Ten years after the Higgs, physicists face the nightmare of finding nothing else
A decade ago, particle physicists thrilled the world. On 4 July 2012, 6000 researchers working with the world’s biggest atom smasher, the Large Hadron Collider (LHC) at the European particle physics laboratory, CERN, announced they had discovered the Higgs boson, a massive, fleeting particle key to their abstruse explanation of how other fundamental particles get their mass. The discovery fulfilled a 45-year-old prediction, completed a theory called the standard model, and thrust physicists into the spotlight.

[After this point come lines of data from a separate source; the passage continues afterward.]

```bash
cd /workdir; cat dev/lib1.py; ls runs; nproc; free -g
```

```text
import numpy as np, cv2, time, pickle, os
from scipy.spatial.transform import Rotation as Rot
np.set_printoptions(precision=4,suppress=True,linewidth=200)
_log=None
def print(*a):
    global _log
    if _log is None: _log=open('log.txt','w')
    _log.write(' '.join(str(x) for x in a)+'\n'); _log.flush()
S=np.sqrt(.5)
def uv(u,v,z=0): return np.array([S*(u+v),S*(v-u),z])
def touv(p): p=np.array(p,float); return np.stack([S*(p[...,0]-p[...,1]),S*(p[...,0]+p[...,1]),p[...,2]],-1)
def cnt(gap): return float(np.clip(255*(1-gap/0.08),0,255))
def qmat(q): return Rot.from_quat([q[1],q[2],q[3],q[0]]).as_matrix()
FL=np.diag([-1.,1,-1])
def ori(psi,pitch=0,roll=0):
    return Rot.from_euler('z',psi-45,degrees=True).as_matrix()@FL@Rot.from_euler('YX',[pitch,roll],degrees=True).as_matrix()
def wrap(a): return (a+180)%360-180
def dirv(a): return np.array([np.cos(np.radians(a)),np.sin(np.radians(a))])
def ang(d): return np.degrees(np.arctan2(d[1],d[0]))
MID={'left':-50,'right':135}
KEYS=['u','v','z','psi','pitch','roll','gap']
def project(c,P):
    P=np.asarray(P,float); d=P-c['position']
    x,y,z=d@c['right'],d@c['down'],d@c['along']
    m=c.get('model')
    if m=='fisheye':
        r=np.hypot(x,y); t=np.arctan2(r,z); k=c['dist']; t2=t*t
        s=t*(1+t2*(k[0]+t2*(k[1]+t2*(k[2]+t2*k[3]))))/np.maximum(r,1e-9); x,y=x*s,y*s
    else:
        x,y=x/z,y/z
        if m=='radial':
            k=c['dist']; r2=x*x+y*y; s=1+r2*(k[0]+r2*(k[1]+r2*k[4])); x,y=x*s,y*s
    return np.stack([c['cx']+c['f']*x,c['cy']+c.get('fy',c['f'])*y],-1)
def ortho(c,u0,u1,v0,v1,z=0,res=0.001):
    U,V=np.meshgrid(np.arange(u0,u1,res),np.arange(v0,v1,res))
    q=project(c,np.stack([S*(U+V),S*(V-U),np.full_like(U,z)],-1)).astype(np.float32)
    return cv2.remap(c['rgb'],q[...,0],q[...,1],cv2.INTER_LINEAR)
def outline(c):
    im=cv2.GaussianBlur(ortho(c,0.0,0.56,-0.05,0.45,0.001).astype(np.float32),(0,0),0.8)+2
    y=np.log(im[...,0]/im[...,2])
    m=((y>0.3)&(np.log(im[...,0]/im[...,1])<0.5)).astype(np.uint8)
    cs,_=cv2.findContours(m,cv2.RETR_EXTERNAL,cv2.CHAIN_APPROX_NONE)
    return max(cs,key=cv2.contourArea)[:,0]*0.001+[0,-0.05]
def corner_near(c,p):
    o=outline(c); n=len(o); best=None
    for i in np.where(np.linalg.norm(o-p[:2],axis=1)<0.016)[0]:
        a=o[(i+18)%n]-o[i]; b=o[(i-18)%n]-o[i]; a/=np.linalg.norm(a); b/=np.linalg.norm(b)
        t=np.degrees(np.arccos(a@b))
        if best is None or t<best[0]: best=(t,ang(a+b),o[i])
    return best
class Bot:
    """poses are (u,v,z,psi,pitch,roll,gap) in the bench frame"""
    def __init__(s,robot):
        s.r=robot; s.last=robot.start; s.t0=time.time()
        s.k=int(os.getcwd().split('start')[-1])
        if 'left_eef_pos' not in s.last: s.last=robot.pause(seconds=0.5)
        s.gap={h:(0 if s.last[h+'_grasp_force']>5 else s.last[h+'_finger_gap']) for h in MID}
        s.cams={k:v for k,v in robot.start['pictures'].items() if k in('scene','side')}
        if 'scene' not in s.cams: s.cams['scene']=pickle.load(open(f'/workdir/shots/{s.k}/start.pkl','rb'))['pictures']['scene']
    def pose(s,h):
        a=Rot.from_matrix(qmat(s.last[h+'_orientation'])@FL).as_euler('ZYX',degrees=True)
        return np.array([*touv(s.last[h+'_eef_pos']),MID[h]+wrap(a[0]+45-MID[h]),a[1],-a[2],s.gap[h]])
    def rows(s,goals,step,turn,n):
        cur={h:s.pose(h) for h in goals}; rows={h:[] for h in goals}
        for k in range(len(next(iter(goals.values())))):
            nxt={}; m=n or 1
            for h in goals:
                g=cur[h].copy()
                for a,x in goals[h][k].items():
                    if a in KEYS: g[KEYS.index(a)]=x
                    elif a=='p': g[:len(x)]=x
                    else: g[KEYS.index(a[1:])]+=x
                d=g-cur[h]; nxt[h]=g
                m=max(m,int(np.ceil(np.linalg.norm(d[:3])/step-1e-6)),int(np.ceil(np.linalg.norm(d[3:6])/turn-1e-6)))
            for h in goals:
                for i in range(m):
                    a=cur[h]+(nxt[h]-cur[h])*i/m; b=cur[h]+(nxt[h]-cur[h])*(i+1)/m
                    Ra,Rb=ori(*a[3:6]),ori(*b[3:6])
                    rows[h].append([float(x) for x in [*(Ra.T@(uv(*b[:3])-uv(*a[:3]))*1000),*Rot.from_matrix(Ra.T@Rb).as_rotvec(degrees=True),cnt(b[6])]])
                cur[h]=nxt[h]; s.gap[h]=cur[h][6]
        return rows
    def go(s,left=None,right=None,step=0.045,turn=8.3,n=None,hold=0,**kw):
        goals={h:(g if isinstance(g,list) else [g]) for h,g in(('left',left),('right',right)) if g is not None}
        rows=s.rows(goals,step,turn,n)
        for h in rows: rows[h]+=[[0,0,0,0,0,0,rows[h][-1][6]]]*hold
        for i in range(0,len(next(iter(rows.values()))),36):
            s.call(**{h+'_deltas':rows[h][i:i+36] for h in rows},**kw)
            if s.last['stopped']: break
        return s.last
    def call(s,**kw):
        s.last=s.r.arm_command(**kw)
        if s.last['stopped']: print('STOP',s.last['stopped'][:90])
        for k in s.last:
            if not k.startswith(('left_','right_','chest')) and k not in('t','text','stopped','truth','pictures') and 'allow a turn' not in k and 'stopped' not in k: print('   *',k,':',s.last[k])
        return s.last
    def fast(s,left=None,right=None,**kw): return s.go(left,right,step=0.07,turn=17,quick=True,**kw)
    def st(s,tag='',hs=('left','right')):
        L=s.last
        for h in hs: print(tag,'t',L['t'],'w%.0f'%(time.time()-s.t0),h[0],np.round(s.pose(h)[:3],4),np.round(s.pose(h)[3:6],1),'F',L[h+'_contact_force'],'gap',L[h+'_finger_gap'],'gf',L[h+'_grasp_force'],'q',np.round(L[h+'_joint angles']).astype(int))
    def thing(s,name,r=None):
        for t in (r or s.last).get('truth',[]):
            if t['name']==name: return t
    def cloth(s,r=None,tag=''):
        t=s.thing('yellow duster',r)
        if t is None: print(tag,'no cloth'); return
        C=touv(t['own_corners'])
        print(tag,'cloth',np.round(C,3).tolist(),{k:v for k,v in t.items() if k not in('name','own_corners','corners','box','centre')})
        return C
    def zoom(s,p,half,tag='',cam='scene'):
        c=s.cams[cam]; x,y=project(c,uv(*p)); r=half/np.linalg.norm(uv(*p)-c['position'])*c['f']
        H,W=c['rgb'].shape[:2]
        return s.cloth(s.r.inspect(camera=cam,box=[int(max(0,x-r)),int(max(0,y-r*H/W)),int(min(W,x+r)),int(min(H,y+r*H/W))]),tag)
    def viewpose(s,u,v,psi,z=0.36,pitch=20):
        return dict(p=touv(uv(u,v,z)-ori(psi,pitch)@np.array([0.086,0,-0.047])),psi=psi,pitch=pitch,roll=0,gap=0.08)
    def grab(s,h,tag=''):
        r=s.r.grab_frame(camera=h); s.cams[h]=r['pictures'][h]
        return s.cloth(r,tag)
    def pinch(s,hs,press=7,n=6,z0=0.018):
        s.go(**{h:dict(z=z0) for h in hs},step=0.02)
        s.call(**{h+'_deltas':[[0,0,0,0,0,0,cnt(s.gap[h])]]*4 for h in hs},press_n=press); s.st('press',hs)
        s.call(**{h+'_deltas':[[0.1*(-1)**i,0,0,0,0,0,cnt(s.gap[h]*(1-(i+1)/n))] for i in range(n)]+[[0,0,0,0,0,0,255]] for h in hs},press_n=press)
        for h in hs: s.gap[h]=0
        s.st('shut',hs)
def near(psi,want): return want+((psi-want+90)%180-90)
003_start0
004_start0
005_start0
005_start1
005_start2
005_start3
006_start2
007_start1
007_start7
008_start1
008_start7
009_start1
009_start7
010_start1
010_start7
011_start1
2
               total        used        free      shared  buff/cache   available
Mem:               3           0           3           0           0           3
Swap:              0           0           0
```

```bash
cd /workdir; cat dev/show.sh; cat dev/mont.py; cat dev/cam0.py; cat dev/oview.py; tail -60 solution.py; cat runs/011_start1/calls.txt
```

Then came a long hangover. Before the 27-kilometer-long ring-shaped LHC started to take data in 2010, physicists fretted that it might produce the Higgs and nothing else, leaving no clue to what lies beyond the standard model. So far, that nightmare scenario is coming true. “It’s a bit disappointing,” allows Barry Barish, a physicist at the California Institute of Technology. “I thought we would discover supersymmetry,” the leading extension of the standard model.
It’s too early to despair, many physicists say. After 3 years of upgrades, the LHC is now powering up for the third of five planned runs, and some new particle could emerge in the billions of proton-proton collisions it will produce every second. In fact, the LHC should run for another 16 years, and with further upgrades should collect 16 times as much data as it already has. All those data could reveal subtle signs of novel particles and phenomena.
Still, some researchers say the writing is on the wall for collider physics. “If they don’t find anything, this field is dead,” says Juan Collar, a physicist at the University of Chicago who hunts dark matter in smaller experiments. John Ellis, a theorist at King’s College London, says hopes of a sudden breakthrough have given way to the prospect of a long, uncertain grind toward discovery. “It’s going to be like pulling teeth, not like teeth falling out.” [Continue reading…]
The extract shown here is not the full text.